Published in International Journal of Public Healththis study was carried out by researchers from the University of Eastern Finland and partners from North Savo as part of Finland’s broader health and well-being research project PREWELL.
Health literacy affects how people manage information, services, and decisions related to their health in their daily lives. Health literacy is closely linked to health outcomes and health equity, so reliable monitoring is important.
There is limited large-scale evidence on whether simple international health literacy instruments work well for monitoring Finnish adults. Our study shows that the HLS-Q12 provides a useful foundation for this purpose. ”

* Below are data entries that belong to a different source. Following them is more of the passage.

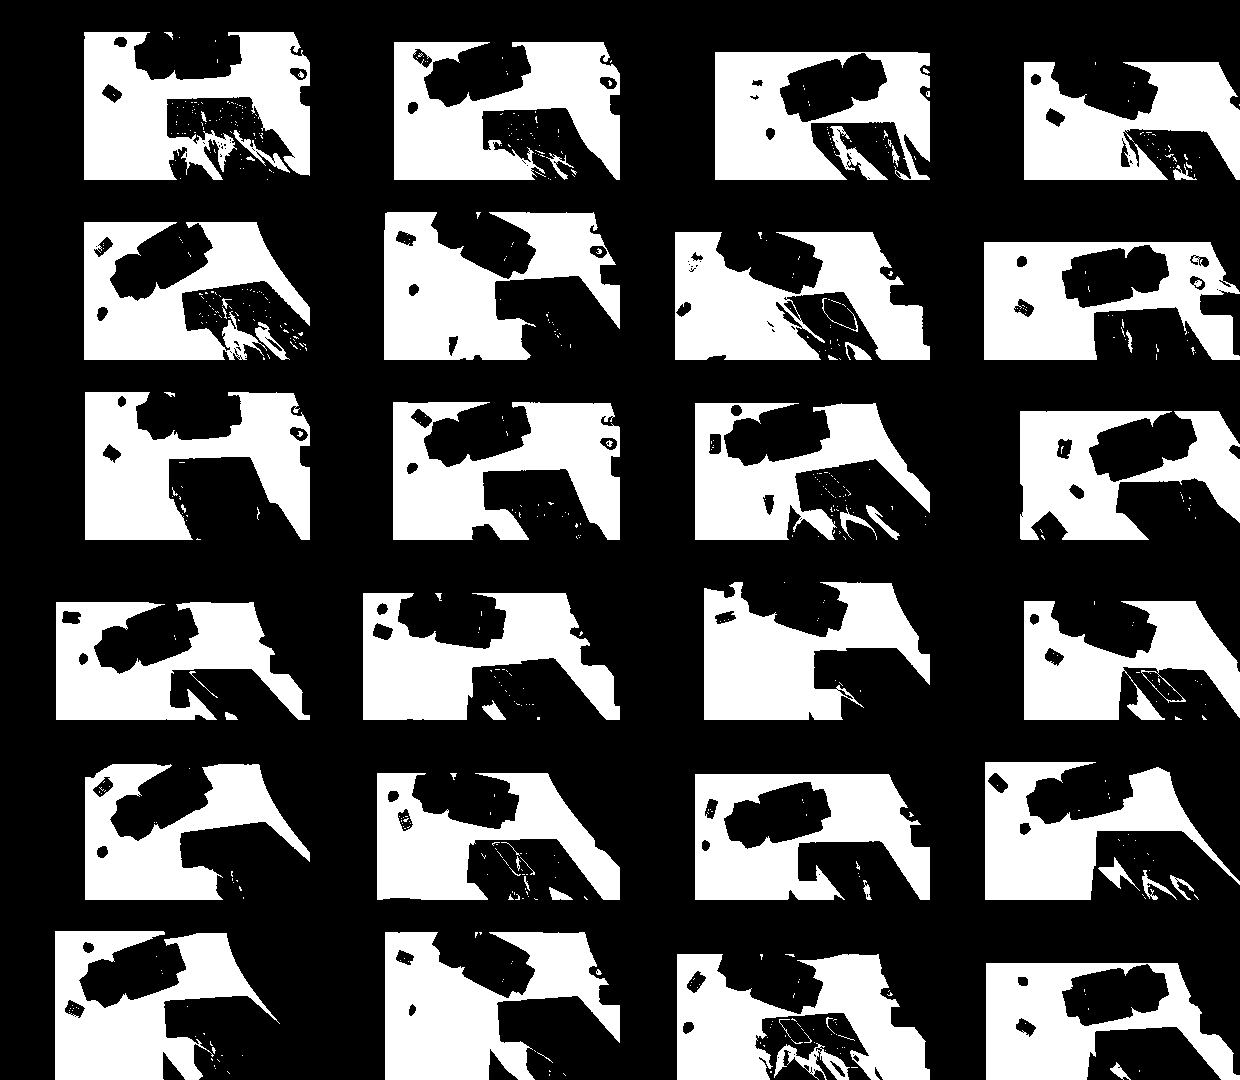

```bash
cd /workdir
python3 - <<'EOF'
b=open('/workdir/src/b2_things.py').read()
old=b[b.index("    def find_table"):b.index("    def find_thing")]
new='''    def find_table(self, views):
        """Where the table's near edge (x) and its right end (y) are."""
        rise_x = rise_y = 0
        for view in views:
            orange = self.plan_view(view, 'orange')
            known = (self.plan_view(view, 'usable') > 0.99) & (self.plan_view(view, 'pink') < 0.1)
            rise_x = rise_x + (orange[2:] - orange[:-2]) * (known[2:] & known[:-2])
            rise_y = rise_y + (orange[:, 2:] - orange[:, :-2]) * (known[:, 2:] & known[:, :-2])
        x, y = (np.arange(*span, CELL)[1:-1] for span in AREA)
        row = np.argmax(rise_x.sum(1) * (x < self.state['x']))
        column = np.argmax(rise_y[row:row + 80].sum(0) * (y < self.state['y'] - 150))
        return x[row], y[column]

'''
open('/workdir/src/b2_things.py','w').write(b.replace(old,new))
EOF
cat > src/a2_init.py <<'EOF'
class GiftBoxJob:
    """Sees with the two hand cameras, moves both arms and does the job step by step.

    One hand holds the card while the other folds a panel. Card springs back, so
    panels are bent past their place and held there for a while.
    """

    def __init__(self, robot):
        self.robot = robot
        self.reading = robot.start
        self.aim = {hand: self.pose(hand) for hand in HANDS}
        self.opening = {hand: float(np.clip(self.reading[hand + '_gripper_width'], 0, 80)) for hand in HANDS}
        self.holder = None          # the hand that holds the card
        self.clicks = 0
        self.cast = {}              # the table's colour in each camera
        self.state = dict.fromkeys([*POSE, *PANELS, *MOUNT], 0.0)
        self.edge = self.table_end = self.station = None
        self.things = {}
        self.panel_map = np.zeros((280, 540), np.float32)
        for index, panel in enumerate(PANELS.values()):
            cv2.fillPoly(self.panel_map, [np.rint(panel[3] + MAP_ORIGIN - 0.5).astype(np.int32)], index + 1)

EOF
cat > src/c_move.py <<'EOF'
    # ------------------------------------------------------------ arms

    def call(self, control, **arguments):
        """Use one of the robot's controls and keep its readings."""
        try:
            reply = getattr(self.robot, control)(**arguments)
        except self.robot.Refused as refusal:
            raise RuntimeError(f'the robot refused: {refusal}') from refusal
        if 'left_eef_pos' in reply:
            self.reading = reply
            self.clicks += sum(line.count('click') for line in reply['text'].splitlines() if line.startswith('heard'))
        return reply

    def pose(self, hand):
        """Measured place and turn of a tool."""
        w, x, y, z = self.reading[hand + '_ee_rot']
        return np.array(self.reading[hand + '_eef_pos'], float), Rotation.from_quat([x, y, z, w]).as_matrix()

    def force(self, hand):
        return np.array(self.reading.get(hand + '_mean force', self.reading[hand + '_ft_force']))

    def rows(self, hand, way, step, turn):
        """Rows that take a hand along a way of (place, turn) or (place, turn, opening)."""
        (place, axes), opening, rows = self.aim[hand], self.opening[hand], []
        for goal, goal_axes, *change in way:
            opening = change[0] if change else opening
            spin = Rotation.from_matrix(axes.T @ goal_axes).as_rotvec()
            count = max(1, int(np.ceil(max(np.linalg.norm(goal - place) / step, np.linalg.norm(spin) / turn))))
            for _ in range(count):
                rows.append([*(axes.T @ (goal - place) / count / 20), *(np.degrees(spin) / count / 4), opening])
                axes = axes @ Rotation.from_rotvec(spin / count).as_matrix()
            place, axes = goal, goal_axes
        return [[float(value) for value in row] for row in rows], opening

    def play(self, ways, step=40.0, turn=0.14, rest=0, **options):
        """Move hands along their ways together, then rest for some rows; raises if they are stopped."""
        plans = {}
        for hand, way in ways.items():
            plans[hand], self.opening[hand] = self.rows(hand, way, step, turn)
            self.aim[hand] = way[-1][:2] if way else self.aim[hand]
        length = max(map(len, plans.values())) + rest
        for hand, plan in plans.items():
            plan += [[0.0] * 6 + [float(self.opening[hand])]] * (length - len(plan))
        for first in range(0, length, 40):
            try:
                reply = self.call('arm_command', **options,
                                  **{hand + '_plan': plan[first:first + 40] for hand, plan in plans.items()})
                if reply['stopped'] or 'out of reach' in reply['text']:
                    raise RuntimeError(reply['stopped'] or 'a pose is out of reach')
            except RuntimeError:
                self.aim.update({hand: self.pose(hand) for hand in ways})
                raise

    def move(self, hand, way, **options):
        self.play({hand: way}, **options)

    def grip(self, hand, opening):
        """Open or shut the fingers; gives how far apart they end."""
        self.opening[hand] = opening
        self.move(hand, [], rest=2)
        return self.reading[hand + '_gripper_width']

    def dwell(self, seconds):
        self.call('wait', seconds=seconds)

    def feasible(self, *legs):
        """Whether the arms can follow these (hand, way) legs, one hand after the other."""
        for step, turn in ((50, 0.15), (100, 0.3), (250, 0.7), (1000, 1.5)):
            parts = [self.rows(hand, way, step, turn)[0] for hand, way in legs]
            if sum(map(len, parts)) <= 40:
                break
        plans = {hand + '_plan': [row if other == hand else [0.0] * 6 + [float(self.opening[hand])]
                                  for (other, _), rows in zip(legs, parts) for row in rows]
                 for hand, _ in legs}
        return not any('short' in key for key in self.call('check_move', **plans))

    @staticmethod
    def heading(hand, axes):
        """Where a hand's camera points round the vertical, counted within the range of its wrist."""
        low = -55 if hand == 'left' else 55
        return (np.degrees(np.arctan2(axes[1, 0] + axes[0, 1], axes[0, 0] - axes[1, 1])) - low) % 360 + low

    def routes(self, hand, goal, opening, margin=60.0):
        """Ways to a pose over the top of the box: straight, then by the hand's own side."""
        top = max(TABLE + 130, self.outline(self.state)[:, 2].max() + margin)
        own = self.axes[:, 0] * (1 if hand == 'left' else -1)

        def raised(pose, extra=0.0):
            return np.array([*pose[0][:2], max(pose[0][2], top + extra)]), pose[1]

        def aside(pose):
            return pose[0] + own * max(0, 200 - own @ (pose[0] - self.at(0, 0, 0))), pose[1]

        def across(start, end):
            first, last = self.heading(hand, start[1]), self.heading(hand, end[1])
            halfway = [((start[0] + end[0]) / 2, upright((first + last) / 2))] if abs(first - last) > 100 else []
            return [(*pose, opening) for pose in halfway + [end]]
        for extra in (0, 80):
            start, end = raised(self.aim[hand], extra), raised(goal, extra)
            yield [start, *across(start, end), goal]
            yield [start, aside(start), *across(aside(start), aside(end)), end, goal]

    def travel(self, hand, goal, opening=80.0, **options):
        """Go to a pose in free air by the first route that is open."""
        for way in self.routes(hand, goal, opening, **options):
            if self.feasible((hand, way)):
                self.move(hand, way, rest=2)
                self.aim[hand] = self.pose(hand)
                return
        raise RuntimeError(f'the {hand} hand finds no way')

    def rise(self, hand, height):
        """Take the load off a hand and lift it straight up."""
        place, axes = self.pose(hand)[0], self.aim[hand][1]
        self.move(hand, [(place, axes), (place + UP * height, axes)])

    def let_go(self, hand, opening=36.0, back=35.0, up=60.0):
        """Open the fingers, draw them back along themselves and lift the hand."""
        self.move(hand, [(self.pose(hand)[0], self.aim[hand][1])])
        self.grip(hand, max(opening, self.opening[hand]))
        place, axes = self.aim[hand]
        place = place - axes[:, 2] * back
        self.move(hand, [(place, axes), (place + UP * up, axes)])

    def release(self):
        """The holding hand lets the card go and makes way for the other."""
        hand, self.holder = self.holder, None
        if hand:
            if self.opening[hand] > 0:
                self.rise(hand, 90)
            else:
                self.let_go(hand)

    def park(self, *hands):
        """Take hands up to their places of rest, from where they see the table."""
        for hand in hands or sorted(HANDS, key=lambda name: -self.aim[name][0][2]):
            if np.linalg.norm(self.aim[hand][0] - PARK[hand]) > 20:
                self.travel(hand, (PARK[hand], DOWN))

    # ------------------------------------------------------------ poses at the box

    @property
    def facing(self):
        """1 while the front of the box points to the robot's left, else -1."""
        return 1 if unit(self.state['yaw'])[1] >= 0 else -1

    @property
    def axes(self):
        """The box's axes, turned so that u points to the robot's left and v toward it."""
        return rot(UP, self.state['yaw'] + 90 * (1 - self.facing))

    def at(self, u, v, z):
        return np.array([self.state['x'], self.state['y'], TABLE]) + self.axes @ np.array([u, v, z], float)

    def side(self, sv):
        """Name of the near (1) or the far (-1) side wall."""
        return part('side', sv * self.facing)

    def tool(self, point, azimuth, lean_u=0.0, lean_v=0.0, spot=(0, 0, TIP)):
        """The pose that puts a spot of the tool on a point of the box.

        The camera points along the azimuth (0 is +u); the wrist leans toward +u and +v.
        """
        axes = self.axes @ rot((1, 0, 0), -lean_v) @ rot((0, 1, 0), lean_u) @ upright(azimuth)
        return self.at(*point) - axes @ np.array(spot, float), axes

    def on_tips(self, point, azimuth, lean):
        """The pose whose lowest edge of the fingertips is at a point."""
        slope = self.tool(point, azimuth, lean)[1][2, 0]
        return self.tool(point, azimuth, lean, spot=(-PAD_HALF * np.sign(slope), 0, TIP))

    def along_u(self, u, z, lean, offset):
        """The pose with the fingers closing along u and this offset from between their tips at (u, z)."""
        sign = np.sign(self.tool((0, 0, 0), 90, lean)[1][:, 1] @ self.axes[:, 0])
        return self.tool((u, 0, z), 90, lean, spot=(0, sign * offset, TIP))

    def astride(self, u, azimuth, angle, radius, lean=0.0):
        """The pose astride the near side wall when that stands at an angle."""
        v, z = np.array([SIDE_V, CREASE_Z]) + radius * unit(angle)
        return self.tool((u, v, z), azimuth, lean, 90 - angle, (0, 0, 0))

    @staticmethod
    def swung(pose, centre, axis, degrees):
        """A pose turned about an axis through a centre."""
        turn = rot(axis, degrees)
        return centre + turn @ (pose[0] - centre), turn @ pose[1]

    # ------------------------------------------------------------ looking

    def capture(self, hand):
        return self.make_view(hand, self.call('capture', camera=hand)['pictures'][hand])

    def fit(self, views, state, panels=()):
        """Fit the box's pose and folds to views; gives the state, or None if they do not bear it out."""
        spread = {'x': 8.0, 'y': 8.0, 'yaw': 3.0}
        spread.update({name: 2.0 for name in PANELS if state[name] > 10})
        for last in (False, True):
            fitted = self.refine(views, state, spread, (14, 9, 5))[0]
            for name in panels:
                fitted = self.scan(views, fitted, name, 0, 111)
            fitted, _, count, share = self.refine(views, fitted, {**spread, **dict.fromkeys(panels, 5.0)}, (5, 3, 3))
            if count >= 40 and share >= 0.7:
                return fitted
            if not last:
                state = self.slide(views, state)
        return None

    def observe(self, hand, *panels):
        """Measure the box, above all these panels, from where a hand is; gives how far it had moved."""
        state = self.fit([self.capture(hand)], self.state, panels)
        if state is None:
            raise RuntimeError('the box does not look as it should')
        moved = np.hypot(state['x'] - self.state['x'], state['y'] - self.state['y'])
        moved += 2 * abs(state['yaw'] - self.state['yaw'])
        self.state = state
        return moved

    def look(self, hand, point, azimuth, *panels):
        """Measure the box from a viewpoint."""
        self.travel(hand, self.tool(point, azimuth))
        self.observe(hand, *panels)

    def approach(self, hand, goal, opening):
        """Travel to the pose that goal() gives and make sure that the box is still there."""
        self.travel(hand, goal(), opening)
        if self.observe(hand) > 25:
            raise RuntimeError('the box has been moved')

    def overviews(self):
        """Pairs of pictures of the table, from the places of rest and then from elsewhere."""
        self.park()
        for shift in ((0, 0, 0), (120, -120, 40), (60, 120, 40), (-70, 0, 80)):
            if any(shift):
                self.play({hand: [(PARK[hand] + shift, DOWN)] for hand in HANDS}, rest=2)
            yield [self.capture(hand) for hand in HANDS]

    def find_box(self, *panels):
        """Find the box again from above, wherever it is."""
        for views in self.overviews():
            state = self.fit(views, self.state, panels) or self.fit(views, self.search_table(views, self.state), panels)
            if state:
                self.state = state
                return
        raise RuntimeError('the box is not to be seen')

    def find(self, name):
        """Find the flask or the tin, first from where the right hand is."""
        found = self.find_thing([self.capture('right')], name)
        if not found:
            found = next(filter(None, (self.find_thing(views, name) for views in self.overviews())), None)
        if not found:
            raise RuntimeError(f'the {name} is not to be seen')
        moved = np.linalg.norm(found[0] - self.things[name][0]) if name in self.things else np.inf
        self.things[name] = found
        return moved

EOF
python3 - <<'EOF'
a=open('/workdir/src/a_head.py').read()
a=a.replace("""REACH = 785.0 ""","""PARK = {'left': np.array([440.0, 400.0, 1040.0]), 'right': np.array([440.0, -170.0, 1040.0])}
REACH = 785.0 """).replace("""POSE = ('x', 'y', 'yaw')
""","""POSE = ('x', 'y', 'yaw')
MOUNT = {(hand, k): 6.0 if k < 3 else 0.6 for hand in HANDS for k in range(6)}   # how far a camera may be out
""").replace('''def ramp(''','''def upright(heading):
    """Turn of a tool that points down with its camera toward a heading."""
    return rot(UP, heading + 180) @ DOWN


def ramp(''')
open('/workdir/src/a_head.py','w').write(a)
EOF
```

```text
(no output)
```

Jing Zhou, Postdoctoral Researcher, University of Eastern Finland
In this study, researchers analyzed survey data from 7,077 adults living in Finland, including both a nationally recruited sample and a regional sample in North Savo. The results showed that HLS-Q12 is highly reliable and has a clear overall structure. The questionnaire also performed sufficiently consistently across important sociodemographic groups to support meaningful subgroup comparisons.
clear differences between groups
The study found that women had higher health literacy than men, those with higher education had higher scores than those with lower education, and younger people had higher levels than older people.
“A simple survey that works effectively across different groups can help identify where communication and support is most needed,” Zhou says. “As health and social services become increasingly digitalised, it becomes increasingly important to ensure that no population group is left behind.”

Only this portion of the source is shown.